School District Rejects Homeschool Objectives Senior Counsel - TopicsExpress



          

School District Rejects Homeschool Objectives Senior Counsel Dee Black answers questions and assists members with legal issues in Pennsylvania. He and his wife homeschooled their children. Read more >> Earlier this school year, the Brandywine Heights Area School District notified a homeschooling family that the education objectives attached to the affidavit filed with the superintendent were deficient and needed revision. The school official referred the teaching parent to the Pennsylvania Core Standards (adopted from the Common Core State Standards) as a guide for developing objectives for her son’s home education program.
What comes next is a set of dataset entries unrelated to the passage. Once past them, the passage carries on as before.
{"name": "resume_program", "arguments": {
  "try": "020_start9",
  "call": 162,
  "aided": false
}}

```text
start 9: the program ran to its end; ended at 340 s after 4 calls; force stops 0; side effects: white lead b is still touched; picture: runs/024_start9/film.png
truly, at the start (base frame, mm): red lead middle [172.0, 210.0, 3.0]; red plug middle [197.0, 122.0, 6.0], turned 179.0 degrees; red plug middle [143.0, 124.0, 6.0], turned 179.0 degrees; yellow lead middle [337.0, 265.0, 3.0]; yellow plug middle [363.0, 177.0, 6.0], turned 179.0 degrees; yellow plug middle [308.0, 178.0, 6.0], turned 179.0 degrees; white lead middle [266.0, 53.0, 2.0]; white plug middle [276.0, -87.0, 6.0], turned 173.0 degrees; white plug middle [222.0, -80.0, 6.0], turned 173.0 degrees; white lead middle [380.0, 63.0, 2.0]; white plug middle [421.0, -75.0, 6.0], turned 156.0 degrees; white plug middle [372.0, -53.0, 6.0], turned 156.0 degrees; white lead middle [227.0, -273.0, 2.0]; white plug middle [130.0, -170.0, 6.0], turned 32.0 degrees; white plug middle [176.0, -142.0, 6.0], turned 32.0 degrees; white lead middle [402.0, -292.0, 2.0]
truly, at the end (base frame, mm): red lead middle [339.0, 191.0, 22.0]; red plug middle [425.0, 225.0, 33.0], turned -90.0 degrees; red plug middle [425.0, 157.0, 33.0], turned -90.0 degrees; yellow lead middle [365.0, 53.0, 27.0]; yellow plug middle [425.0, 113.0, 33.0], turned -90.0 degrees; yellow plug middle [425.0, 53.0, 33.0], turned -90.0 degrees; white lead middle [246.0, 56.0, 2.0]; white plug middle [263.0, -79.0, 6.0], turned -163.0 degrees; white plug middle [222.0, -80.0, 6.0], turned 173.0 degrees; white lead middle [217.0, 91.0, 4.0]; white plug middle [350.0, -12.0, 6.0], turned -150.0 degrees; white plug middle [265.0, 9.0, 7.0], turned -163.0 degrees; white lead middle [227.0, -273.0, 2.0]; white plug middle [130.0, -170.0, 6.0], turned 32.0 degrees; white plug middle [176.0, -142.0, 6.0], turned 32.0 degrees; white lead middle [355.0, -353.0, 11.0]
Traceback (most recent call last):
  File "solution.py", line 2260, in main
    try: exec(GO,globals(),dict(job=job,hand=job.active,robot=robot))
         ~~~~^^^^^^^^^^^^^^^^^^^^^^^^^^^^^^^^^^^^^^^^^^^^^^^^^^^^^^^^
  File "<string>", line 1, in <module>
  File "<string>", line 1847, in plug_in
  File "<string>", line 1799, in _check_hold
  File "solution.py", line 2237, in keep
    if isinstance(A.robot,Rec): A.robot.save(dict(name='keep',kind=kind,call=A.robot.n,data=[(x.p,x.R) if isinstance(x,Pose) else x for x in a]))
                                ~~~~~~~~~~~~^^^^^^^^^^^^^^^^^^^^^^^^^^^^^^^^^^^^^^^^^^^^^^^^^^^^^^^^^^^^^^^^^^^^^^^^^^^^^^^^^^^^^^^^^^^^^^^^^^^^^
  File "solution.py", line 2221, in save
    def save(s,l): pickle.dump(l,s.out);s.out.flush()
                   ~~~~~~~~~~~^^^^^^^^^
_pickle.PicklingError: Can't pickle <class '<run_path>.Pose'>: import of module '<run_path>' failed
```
Uncertain as how to proceed, the parent contacted Home School Legal Defense Association for guidance. Superintendents’ rejection of objectives created by parents for their children’s instruction is a fairly common legal problem encountered by HSLDA member families. Fortunately it is a problem that is easily solved, because the homeschool law expressly states that, “The required outline of proposed education objectives shall not be utilized by the superintendent in determining if the home education program is out of compliance with [the law].” But this is also a problem that can be fairly easily avoided so that parents don’t have to deal with it in the first place. It all has to do with the way the objectives are phrased. According to The American Heritage Dictionary, the noun “objective” is defined as “something worked toward or striven for; goal.” In other words, for home educators it’s learning goals for the student that the parent is trying to achieve through instruction in each of the courses. Quite often, however, the objectives submitted to superintendents are simply a description of the material that is going to be taught in each course, not a description of what the instructor hopes to achieve or expects the child to learn. In the matter involving the Brandywine Area School District, we advised our member that the Pennsylvania Core Standards were not applicable to home education programs, so there was no need for her to adapt her curriculum or teaching to these standards. We also recommended that she submit revised objectives that described the learning goals for her child in each of the required courses being taught. After doing so, she heard nothing further from the school district.